Father
A/N: I had to do this. I had to. You see, I really had to. And it really works so perfectly I mean c'mon think about it, chronologically, it really is the first year he's celebrating Father's Day without Stoick. IT WoRKS SO PERFeCTLY.
It was today, and Hiccup hadn't remembered.
To tell the truth, he barely remembered anything anymore. Everything was one huge blank to him nowadays, and things that might have once been considered important to him, like certain dates, all faded into indefinable blurs from the exhaustion and stress constantly plaguing him. He, who had always fled from responsibility, balked at the idea of leading a flock of sheep, left a trail of smoke in his wake when anyone even mentioned chieftain…he, who was afraid of responsibility, was currently weighted down with the sheer crushing quality of it.
So he really couldn't be blamed for having forgotten, but almost the instant he realized he had, he couldn't fathom how. It should have been one date that was now forever seared into his memory, yet until he departed from his hut on the morning of, it was the farthest thing from his mind. And then the cries fell upon his ears and he felt something inside him snap.
"Happy Father's Day!"
The message was heard all over the crowded streets of Berk, loving smiles on every face, teasing remarks on lips, presents in hands as seemingly the whole world celebrated the one thing he had lost.
And he had not prepared himself for today. If he had remembered, if he had had time to prepare himself, would his heart be hurting this badly? Would his soul be throbbing and aching and burning, twisting itself around the hole in his heart left by his own father? He should have remembered today, because he had never remembered it then, when he'd been lucky, been fortunate enough to have that.
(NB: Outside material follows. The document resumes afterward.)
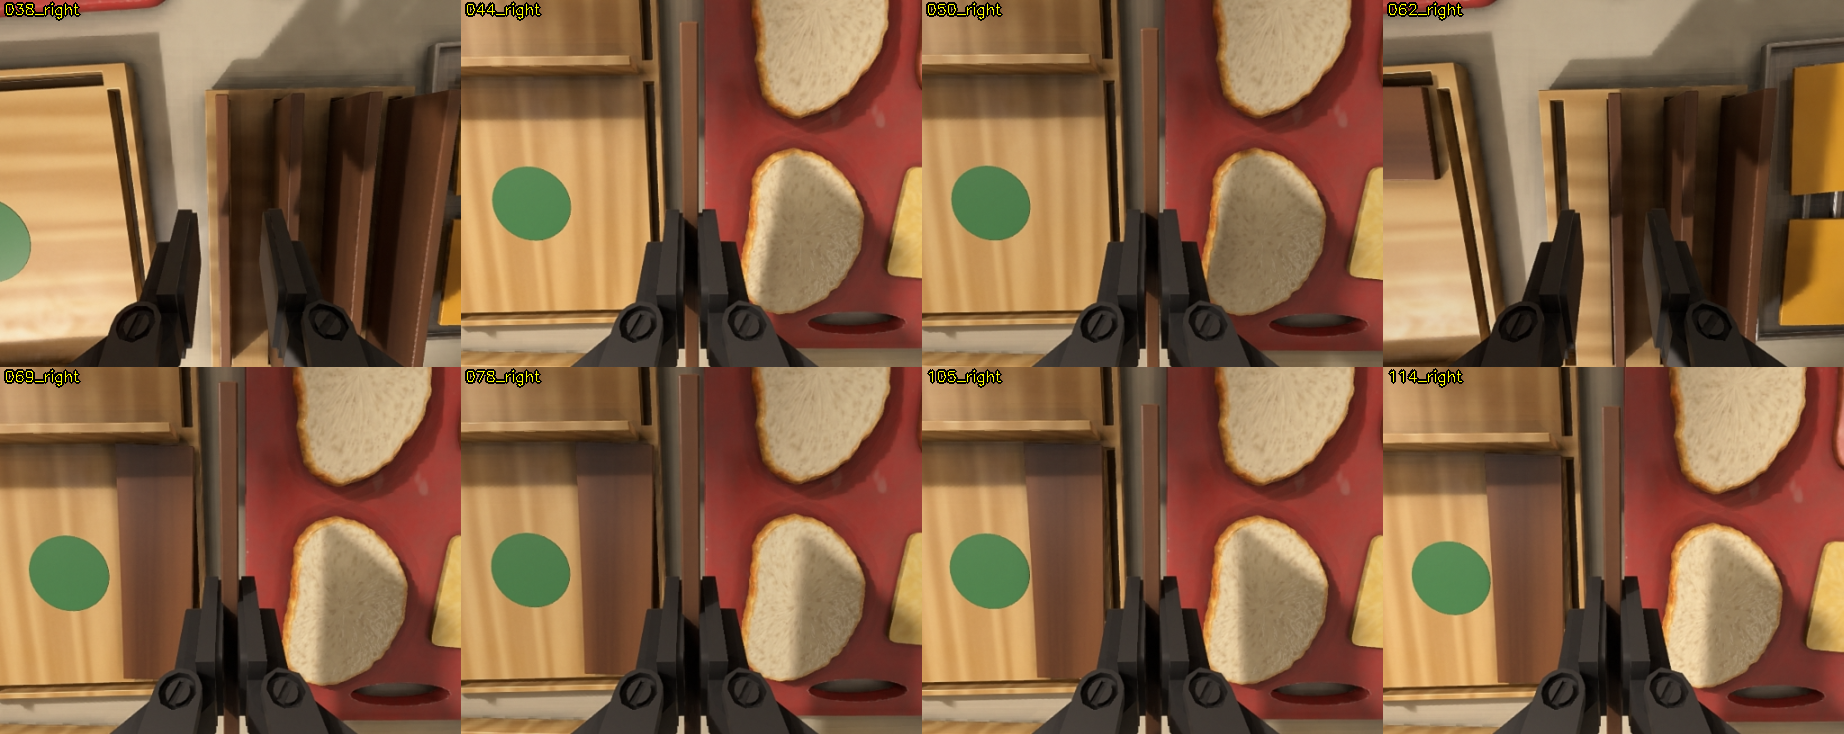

He could have celebrated all those years ago, when he was fifteen. He could have celebrated instead of riding off with his friends. He could have celebrated when he was sixteen, instead of spending the whole day with Toothless. He could have celebrated when he was seventeen, instead of helping improve the village. He could have celebrated when he was eighteen, instead of going off and finding that new island to the south. He could have celebrated when he was nineteen, instead of making Inferno. He could have celebrated when he was twenty. He could have celebrated his dad when the man was still there by his side.
How many times had the opportunity to celebrate arose and how many times had he failed to take advantage of this? How many times had his father expressed the desire to spend time with him, and how many times had he ignored it and gone off with Astrid or Toothless? How many times had he gone dragon racing instead of paying attention to the one person who always paid attention to him, the person who had always been there for him?
And still, everyone else remained unaware of the crushing pain inside, like a fist around his heart, unclenching only long enough for him to breathe before squeezing him tightly at his core once again.
I wish I'd appreciated him more.
The thought rose, unbidden in his head, regret his only companion as he entered the village streets, trying in vain to prepare himself for the pain of today.